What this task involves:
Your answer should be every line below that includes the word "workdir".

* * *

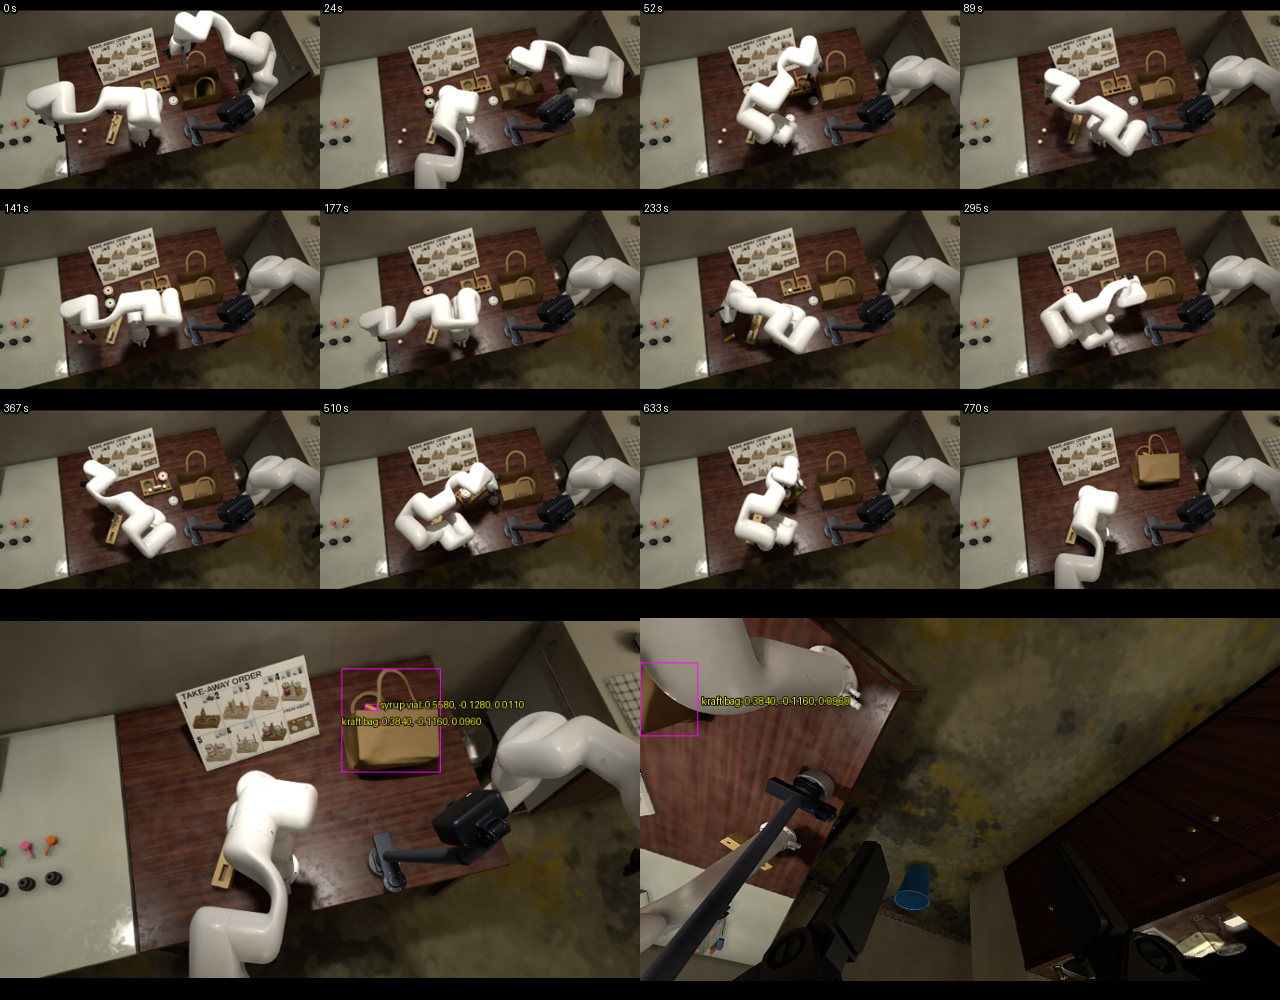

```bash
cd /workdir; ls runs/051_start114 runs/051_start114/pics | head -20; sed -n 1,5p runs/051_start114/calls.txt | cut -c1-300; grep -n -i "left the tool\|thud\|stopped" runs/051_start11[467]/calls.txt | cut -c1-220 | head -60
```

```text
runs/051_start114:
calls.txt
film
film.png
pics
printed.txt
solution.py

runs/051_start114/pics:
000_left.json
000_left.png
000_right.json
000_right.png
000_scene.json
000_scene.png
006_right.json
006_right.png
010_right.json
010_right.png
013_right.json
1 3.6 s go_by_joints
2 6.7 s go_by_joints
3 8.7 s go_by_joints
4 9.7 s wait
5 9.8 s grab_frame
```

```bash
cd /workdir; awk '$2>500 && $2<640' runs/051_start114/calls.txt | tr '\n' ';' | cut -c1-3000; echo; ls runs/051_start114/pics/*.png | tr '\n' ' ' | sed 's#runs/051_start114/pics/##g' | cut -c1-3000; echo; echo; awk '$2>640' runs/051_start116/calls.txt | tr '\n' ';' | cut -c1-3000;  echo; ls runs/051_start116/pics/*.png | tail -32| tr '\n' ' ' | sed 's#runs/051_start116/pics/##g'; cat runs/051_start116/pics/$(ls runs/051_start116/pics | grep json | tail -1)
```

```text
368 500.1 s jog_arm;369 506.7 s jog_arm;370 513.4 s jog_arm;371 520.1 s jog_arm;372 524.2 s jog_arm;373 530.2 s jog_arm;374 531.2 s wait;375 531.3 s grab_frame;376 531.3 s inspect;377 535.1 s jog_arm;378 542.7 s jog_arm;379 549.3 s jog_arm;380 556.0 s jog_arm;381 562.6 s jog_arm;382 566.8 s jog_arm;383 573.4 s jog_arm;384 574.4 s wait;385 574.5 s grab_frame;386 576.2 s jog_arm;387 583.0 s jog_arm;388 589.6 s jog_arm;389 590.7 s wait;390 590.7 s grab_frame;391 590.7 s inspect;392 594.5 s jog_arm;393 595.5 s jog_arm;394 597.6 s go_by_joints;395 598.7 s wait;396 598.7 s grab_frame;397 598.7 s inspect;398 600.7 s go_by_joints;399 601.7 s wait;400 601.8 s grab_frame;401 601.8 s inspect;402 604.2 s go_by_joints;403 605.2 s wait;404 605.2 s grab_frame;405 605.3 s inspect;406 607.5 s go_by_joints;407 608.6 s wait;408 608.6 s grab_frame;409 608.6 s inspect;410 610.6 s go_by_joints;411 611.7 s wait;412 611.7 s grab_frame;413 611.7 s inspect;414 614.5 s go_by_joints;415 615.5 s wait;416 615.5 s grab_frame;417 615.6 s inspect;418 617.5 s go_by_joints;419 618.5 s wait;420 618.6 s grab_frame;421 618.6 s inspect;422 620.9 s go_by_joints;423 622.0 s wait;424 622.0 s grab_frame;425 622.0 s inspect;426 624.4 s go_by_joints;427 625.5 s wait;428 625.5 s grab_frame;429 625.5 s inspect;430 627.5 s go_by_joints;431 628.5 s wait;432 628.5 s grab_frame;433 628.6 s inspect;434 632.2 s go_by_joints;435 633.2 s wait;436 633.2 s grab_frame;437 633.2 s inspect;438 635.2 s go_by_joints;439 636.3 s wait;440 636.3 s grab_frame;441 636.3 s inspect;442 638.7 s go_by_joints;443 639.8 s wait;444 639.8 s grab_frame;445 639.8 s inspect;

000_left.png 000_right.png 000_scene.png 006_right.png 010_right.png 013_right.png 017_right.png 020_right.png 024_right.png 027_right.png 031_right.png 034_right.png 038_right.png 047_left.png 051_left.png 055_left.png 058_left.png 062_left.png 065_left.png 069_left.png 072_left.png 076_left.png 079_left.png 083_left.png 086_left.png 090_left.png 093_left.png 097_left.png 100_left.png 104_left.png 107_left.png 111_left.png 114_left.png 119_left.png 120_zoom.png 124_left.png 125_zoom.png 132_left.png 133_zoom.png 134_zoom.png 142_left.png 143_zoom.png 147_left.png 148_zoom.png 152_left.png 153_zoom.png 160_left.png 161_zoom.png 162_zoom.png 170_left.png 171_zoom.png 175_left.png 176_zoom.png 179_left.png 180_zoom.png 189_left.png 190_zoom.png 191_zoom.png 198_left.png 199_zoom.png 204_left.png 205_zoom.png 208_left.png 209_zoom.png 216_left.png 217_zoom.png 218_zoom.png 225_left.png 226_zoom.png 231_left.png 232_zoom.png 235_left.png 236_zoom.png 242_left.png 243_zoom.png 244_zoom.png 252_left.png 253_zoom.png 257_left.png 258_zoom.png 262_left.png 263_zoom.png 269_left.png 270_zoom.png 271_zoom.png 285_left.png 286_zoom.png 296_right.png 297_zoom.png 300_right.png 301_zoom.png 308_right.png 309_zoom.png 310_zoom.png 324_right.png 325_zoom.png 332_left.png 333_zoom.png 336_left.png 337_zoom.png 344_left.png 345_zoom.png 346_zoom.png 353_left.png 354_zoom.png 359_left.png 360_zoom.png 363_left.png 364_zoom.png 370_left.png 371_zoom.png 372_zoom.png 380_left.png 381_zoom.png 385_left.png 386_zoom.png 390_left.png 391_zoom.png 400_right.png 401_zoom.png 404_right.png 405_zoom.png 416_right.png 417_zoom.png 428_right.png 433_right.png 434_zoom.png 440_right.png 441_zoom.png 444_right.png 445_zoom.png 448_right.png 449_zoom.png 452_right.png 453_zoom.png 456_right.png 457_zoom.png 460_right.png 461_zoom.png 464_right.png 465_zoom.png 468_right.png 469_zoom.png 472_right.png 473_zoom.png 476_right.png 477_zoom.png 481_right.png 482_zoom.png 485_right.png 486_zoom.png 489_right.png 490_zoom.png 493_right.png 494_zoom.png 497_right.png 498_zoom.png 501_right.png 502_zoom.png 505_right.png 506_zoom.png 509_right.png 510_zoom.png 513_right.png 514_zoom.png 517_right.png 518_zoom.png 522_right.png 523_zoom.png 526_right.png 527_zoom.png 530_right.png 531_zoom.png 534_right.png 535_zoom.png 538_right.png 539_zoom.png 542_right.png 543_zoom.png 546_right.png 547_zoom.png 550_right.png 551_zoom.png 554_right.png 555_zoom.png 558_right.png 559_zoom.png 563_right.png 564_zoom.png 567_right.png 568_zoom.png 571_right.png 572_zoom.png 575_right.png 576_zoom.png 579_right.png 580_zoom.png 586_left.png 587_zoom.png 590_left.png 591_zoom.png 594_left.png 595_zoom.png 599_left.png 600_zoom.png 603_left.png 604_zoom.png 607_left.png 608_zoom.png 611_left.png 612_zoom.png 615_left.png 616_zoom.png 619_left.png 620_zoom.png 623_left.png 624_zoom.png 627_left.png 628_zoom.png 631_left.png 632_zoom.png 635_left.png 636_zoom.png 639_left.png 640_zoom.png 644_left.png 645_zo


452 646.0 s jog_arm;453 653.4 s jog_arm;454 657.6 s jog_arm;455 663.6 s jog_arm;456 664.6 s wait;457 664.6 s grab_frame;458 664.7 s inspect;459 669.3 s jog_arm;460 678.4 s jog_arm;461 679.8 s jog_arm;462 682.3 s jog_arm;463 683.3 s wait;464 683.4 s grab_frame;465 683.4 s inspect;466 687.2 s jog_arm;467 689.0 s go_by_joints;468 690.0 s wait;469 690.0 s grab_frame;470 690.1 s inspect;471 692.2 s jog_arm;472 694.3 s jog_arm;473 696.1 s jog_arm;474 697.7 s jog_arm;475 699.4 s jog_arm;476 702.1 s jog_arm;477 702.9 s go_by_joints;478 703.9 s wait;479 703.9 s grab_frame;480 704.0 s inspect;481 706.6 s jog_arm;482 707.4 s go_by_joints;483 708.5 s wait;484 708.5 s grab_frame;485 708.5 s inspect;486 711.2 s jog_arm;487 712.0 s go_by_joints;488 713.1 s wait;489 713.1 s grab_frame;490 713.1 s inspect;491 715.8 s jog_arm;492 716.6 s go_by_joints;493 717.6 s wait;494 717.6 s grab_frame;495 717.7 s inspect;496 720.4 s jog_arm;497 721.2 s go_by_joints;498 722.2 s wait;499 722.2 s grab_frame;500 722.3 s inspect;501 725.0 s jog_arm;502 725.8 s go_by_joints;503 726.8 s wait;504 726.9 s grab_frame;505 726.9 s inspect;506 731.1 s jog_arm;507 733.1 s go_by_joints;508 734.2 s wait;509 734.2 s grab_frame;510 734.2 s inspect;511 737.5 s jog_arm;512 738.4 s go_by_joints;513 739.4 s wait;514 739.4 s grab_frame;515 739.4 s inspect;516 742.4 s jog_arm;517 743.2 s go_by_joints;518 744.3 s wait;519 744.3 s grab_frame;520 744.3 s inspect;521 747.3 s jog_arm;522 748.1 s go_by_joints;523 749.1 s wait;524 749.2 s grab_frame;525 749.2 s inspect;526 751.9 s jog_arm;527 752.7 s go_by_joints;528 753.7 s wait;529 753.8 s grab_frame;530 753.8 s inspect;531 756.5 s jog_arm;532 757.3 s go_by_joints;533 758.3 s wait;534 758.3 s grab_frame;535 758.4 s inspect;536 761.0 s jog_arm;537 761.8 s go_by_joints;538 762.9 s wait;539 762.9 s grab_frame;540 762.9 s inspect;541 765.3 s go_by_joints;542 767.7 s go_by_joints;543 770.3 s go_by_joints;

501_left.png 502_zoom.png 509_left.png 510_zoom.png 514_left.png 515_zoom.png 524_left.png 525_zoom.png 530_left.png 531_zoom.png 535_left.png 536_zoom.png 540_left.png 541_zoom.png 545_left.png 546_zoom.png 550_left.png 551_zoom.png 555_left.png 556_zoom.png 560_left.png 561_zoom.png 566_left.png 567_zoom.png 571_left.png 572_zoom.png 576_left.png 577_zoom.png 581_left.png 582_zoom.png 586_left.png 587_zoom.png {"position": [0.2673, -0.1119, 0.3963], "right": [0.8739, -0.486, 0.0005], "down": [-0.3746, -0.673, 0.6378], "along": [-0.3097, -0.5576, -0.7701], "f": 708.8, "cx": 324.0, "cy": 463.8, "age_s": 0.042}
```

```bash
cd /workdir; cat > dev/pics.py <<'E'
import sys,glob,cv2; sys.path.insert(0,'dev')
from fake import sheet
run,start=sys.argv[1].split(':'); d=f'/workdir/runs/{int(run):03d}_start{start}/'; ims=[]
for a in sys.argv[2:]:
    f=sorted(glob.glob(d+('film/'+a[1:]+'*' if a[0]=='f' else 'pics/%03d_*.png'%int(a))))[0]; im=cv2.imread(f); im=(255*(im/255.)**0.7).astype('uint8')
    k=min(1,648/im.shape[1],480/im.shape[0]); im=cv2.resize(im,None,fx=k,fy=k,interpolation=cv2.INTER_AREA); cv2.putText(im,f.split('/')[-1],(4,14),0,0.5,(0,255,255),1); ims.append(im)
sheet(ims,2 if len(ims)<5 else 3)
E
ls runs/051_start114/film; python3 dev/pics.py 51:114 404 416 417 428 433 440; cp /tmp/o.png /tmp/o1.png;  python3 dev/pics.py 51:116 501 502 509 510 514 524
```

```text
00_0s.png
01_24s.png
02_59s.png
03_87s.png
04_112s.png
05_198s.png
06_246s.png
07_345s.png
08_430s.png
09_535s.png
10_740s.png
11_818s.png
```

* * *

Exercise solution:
cd /workdir; ls runs/051_start114 runs/051_start114/pics | head -20; sed -n 1,5p runs/051_start114/calls.txt | cut -c1-300; grep -n -i "left the tool\|thud\|stopped" runs/051_start11[467]/calls.txt | cut -c1-220 | head -60
cd /workdir; awk '$2>500 && $2<640' runs/051_start114/calls.txt | tr '\n' ';' | cut -c1-3000; echo; ls runs/051_start114/pics/*.png | tr '\n' ' ' | sed 's#runs/051_start114/pics/##g' | cut -c1-3000; echo; echo; awk '$2>640' runs/051_start116/calls.txt | tr '\n' ';' | cut -c1-3000;  echo; ls runs/051_start116/pics/*.png | tail -32| tr '\n' ' ' | sed 's#runs/051_start116/pics/##g'; cat runs/051_start116/pics/$(ls runs/051_start116/pics | grep json | tail -1)
cd /workdir; cat > dev/pics.py <<'E'
run,start=sys.argv[1].split(':'); d=f'/workdir/runs/{int(run):03d}_start{start}/'; ims=[]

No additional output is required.